Jim Fitterling, Chairman and Chief Executive Officer’s total compensation for 2021 was $24,858,892. Every element of his compensation – salary, stock awards, stock options, and bonus – increased somewhat. None of the increases were at a particularly high rate, but cumulatively (and with a pension value increase of more than $4 million) they resulted in a 12 percent increase at a company with an already highly paid CEO. 

I want to call particular attention to an element of the annual bonus. The 2021 Performance Award is equal to an individual’s target award (in the case of the CEO 175% of salary) multiplied by the performance related to Operating EBIT, Free Cash Flow and ESG metrics. The payout is adjusted by the individual performance factor.

This year’s total bonus payout of 177 percent may reflect targets that were likely set too low. During 2020 the company failed to meet some of these goals. There was no payout for the operating EBIT portion of the bonus where target bonus was $4.5 billion and action operating EBIT was $2.7 billion. This year, the target was set lower than the prior target at $3.5 billion. Dow, like many companies, had a good performance year and actual operating EBIT was $9.53 billion. That component of the 2021 bonuses paid out at 200 percent. But shareholders and board members alike should ask themselves if it truly was that the executives performed better than they were expected to or whether the economy and industry did better than expected. In cases where it was the latter, then paying bonus above target is neither necessary nor appropriate.

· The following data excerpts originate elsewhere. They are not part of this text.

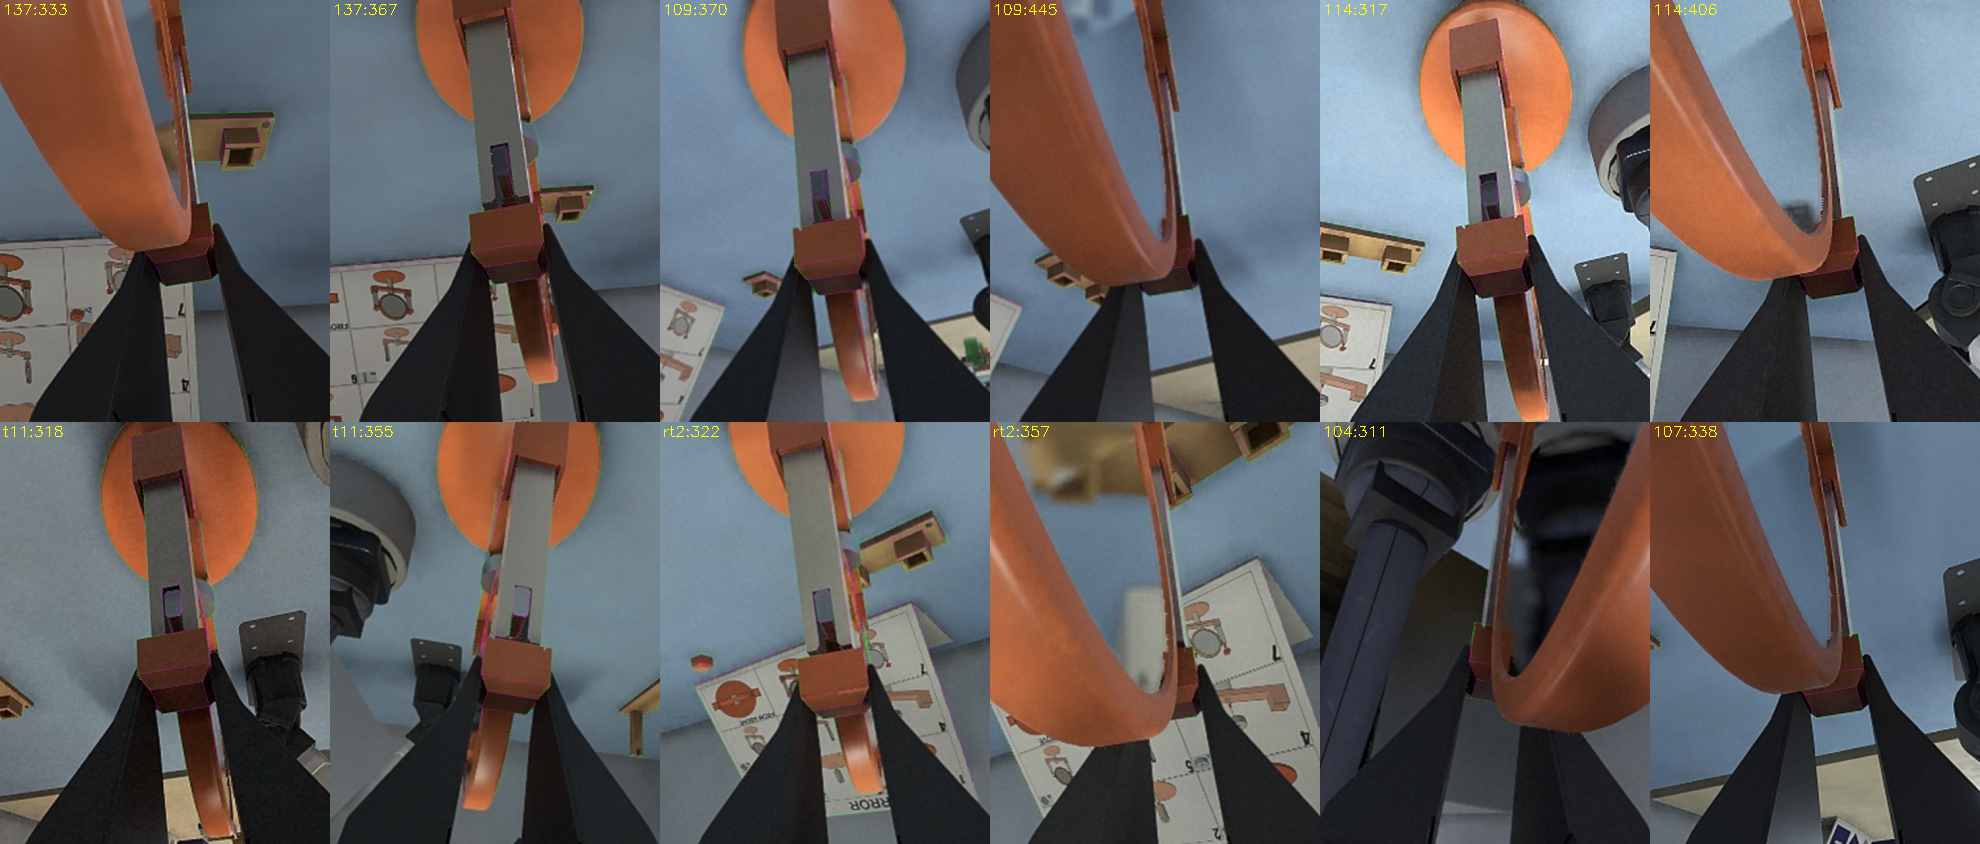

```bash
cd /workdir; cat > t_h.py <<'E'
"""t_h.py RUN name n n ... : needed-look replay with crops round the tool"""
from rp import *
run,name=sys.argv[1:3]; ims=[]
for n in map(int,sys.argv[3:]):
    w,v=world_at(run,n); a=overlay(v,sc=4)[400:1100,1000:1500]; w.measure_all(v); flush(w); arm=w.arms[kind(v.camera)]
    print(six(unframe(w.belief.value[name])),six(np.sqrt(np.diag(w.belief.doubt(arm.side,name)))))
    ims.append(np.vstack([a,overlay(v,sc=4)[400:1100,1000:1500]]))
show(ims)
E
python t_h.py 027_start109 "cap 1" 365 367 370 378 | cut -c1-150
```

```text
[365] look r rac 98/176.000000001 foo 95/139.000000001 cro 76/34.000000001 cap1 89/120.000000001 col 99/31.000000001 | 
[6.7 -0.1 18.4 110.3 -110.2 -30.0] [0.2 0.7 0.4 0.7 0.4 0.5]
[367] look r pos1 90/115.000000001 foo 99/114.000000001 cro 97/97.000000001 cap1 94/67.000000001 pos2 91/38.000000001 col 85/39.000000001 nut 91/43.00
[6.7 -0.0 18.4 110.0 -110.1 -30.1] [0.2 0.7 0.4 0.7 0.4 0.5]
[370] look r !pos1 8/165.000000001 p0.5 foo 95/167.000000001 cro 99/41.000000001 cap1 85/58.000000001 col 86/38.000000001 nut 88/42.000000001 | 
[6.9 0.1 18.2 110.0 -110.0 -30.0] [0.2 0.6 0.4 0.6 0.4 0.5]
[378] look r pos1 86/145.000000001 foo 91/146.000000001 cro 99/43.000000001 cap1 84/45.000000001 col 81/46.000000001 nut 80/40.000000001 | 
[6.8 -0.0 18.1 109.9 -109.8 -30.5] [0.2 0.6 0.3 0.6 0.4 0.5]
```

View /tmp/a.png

Shareholders will also vote on a proposal at the company calling for the positions of CEO and Chair to be separate. In general, such proposals have seen support grow over the past few years, and the company also has filed a proxy supplement urging shareholders to vote against it. Part of the reason shareholders support the separation of these functions is to create effective oversight of the CEO, including the CEO’s compensation. An ISS study on board structure and CEO pay found that “The fact that, on average, a CEO's pay is generally higher when that post is held in conjunction with the board chair role or with an insider chairman provides some confirmation to suspicions that insiders are not the best monitors of shareholder interests in the board room, at least as measured by CEO pay.”

 

Voting for this shareholder proposal and against the compensation proposals would both be ways to address the excessive pay at Dow.